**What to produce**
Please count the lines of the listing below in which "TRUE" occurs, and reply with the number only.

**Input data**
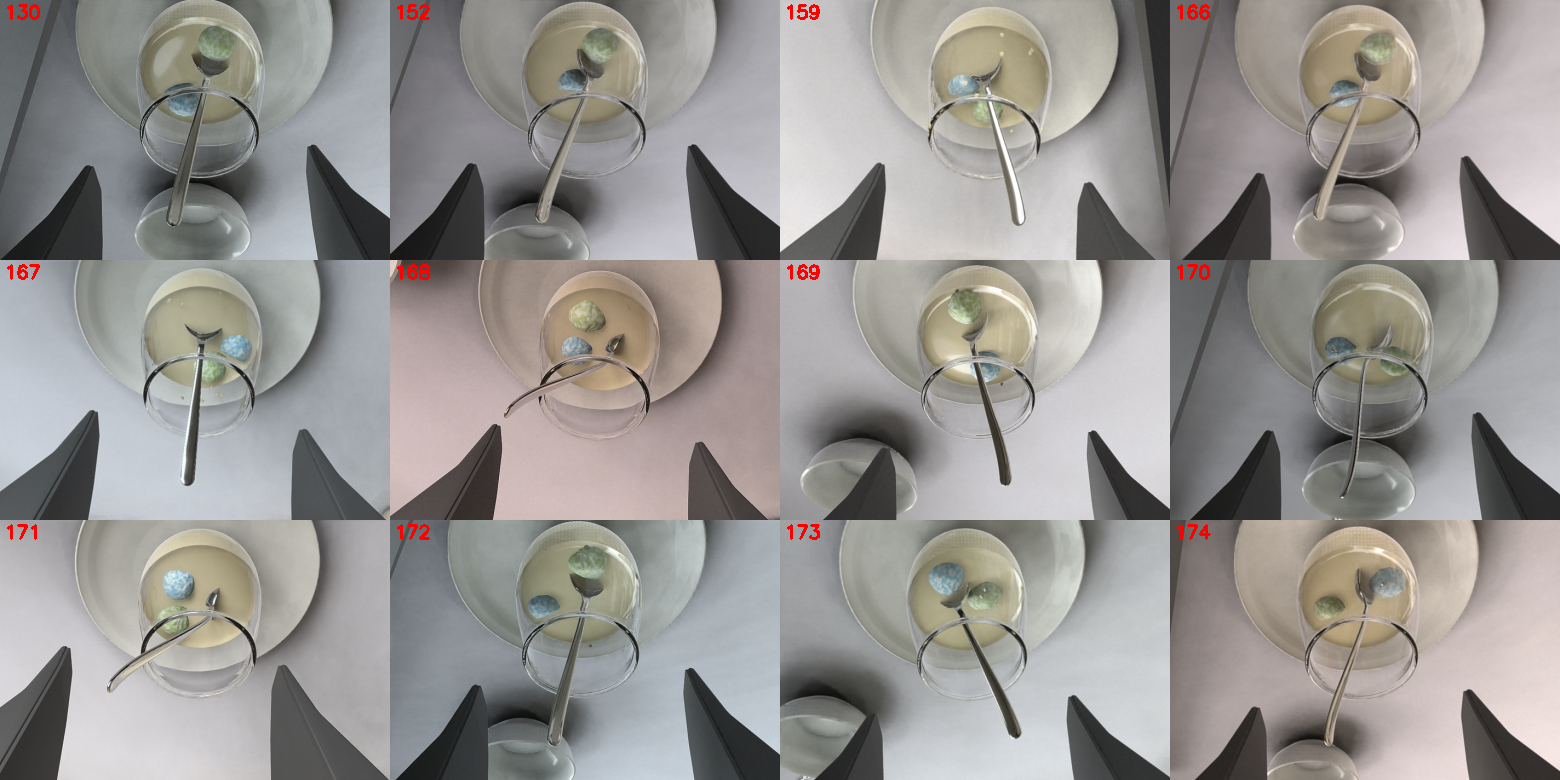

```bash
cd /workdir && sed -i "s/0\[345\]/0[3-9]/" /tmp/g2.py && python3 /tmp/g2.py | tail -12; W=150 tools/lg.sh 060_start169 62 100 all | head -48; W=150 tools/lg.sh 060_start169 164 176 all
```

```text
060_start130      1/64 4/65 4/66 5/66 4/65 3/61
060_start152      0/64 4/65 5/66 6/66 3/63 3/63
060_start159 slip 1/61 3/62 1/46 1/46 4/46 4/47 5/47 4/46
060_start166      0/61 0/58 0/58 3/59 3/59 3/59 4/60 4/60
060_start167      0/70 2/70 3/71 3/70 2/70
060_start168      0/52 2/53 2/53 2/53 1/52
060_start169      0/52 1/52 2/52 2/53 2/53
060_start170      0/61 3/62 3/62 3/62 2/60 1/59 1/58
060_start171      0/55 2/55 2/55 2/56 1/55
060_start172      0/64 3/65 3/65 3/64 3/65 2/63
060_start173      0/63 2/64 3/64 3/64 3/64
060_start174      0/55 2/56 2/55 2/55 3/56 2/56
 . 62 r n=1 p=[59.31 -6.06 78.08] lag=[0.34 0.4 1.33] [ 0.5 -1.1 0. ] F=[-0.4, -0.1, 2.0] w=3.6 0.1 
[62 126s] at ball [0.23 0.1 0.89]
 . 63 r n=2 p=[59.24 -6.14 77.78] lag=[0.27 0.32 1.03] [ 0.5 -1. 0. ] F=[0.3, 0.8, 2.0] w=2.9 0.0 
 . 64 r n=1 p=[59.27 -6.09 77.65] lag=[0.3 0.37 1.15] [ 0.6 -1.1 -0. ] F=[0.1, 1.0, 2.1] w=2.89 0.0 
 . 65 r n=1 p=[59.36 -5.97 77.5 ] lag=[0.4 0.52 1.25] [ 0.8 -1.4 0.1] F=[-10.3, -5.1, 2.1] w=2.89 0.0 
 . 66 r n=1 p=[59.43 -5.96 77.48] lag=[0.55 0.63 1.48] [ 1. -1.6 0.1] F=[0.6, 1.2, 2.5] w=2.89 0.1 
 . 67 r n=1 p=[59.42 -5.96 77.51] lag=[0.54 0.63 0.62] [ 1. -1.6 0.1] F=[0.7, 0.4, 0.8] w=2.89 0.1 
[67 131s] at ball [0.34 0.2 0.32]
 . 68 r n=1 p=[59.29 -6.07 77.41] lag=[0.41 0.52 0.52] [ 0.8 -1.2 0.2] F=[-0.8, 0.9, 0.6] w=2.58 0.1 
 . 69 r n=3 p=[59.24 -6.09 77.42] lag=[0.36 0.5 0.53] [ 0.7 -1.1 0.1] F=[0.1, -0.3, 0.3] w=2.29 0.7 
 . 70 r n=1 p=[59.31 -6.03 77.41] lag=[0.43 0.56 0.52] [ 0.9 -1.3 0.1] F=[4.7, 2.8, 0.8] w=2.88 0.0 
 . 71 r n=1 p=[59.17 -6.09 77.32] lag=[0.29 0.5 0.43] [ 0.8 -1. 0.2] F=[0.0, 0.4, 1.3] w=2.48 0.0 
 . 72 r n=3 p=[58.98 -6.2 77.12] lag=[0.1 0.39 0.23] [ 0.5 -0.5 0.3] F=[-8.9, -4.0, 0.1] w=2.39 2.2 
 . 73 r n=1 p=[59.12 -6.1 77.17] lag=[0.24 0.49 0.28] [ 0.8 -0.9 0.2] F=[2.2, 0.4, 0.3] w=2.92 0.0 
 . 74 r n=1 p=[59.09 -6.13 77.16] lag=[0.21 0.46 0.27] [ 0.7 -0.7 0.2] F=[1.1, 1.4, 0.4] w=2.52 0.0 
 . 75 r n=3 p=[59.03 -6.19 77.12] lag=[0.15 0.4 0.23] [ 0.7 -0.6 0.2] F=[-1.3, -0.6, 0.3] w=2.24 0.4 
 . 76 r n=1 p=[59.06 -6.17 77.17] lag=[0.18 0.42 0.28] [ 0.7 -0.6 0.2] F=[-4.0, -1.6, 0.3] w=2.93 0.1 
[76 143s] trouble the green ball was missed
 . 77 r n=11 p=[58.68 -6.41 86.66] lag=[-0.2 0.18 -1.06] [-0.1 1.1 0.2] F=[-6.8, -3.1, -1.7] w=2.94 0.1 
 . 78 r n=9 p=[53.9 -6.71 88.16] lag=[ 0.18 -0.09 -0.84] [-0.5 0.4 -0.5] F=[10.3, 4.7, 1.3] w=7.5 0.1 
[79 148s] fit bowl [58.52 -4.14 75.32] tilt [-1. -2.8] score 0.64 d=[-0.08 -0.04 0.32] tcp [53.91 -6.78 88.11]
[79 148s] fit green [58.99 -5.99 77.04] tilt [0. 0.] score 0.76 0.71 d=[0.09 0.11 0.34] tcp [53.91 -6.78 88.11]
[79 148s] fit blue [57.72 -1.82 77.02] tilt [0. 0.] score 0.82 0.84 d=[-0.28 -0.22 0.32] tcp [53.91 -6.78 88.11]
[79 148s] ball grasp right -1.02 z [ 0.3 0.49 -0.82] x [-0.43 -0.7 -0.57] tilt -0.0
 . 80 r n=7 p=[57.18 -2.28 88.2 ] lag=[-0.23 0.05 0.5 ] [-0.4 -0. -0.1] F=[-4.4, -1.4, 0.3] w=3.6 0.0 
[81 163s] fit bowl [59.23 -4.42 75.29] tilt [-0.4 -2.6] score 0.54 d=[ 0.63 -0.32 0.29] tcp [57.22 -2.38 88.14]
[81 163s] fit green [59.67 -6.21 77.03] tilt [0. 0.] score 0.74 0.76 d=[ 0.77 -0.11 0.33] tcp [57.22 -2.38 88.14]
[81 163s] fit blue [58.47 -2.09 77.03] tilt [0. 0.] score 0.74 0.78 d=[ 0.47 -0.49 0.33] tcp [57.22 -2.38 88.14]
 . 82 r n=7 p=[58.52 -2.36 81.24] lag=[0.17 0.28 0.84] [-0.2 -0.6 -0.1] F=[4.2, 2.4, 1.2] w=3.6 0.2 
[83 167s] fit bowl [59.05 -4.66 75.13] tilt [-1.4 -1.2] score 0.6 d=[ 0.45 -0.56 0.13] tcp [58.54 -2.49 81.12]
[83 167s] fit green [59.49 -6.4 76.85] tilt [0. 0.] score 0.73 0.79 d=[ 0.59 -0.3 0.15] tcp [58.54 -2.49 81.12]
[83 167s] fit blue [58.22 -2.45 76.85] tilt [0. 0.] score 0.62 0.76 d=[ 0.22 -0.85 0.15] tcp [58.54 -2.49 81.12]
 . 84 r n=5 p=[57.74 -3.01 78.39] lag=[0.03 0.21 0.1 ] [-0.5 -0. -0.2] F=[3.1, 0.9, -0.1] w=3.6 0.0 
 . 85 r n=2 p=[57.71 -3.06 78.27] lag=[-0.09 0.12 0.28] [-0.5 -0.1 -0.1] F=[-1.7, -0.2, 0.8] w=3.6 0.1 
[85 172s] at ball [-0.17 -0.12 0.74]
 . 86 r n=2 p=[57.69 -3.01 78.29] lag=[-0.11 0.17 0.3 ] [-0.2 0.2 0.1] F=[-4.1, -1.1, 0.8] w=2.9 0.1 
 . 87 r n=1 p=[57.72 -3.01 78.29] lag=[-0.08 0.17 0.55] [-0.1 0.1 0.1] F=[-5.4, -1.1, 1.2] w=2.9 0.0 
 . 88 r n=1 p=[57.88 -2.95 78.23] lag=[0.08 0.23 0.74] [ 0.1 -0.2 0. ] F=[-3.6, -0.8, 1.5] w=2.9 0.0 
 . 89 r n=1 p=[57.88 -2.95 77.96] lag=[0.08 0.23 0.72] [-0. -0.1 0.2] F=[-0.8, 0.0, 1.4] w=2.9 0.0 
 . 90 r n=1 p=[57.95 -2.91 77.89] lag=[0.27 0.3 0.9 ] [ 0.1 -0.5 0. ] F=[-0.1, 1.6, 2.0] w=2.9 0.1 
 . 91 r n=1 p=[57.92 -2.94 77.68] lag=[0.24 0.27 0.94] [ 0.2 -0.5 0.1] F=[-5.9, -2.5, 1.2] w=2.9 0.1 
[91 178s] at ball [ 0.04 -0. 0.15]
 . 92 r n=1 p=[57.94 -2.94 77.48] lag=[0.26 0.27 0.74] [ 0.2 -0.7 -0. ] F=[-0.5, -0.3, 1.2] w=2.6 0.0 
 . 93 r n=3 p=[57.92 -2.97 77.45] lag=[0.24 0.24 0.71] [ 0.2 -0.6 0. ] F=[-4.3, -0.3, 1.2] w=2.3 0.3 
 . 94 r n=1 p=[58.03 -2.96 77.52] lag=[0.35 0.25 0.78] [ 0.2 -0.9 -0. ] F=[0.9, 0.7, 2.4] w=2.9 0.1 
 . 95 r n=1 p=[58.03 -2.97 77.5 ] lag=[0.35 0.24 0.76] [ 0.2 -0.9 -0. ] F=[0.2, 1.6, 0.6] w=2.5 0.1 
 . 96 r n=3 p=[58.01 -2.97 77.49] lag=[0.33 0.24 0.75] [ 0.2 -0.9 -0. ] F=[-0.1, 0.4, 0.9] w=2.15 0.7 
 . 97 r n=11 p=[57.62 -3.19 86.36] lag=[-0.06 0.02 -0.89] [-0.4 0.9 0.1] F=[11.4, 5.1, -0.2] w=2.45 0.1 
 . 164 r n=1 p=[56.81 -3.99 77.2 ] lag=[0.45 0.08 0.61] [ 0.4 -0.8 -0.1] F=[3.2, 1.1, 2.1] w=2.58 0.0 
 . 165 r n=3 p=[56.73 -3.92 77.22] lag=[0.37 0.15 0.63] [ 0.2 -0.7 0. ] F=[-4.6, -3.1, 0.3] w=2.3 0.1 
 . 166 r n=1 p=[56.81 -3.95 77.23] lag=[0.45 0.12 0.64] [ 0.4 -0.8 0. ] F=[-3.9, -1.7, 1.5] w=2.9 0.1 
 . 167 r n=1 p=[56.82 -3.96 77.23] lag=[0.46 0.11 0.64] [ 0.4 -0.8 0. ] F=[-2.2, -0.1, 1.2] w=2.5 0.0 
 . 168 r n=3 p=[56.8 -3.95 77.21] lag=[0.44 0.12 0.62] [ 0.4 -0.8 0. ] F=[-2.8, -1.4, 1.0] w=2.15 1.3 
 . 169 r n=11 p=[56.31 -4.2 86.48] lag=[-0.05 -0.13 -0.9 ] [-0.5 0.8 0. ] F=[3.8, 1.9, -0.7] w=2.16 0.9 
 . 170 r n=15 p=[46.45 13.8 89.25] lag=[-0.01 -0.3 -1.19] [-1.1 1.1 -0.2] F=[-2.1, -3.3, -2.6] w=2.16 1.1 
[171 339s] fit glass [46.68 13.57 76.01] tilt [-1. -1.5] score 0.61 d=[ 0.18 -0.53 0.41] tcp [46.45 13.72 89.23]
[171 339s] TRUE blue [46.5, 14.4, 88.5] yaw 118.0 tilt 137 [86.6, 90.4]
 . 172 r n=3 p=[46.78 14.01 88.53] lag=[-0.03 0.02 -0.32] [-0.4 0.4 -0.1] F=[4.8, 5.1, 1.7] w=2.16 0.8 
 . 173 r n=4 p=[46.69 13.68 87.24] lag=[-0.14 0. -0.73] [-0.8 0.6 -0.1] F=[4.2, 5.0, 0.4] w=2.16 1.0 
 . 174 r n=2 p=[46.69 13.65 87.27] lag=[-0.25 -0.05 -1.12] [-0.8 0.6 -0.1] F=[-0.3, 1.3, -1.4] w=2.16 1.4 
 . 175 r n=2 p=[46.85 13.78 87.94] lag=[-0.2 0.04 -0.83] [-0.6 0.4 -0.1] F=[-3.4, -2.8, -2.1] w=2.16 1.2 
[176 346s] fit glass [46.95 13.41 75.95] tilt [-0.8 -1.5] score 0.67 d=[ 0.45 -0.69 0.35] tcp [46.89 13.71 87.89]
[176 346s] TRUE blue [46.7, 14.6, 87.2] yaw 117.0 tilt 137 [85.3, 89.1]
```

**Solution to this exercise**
2